The 54-year-old Bhutto escaped injury. "We will not be deterred," she said then.

On the campaign trail, she celebrated her survival. "Bhutto is alive! Bhutto is alive! Bhutto is alive!" she shouted at a rally in December.

Like the Nehru-Gandhi family that long has been a force in the politics of neighboring India, the Bhuttos have held a central role in Pakistan for nearly a half century.

Benazir's father, Zulfikar Ali Bhutto, was the son of a wealthy landowning family in southern Pakistan and founder of the Pakistan People's Party. With a populist, pro-democracy message, he rose to power in 1971.

Six years later, he was deposed by the military. In 1979, he was executed by the government of Gen. Mohammad Zia-ul Haq after his much-disputed conviction on charges of arranging the murder of the father of a political opponent.

A day before he was hanged, his daughter visited him in prison.

"I told him on my oath in his death cell, I would carry on his work," Bhutto would recall.

At the time and for years after, however, Benazir Bhutto could not fight for her father's cause: She was in jail or under house arrest.

The elder Bhutto had sent his daughter to study politics and government at Harvard and then at Oxford.

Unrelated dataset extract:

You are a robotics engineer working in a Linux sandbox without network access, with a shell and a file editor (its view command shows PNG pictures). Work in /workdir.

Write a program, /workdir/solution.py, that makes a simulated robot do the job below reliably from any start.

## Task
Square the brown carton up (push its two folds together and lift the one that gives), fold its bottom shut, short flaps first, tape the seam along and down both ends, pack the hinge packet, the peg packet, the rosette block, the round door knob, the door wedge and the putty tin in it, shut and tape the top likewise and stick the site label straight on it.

Beautiful, charismatic and articulate, she was a dangerous opponent for the military government.

Around the world, Bhutto was a feminist heroine. In her campaigns, she advocated new services for women and opposed sexual discrimination, though few measures were adopted under her government.

In her personal life, Bhutto surprised many by agreeing to an arranged marriage in 1987 with Karachi businessman Asif Ali Zardari. She said that as the leader of a Muslim party, she was not free to marry for love, which would have "destroyed my political career," she told The New York Times in 1994.

Her marriage would play a major role in her downfall.

Over the years, the couple would be accused of charging millions of dollars in "commissions" from foreign companies. Zardari was called "Mr. 10 Percent" during Bhutto's first term because of these alleged kickbacks; in her second term, the take and the monicker were upgraded to "Mr. 40 Percent."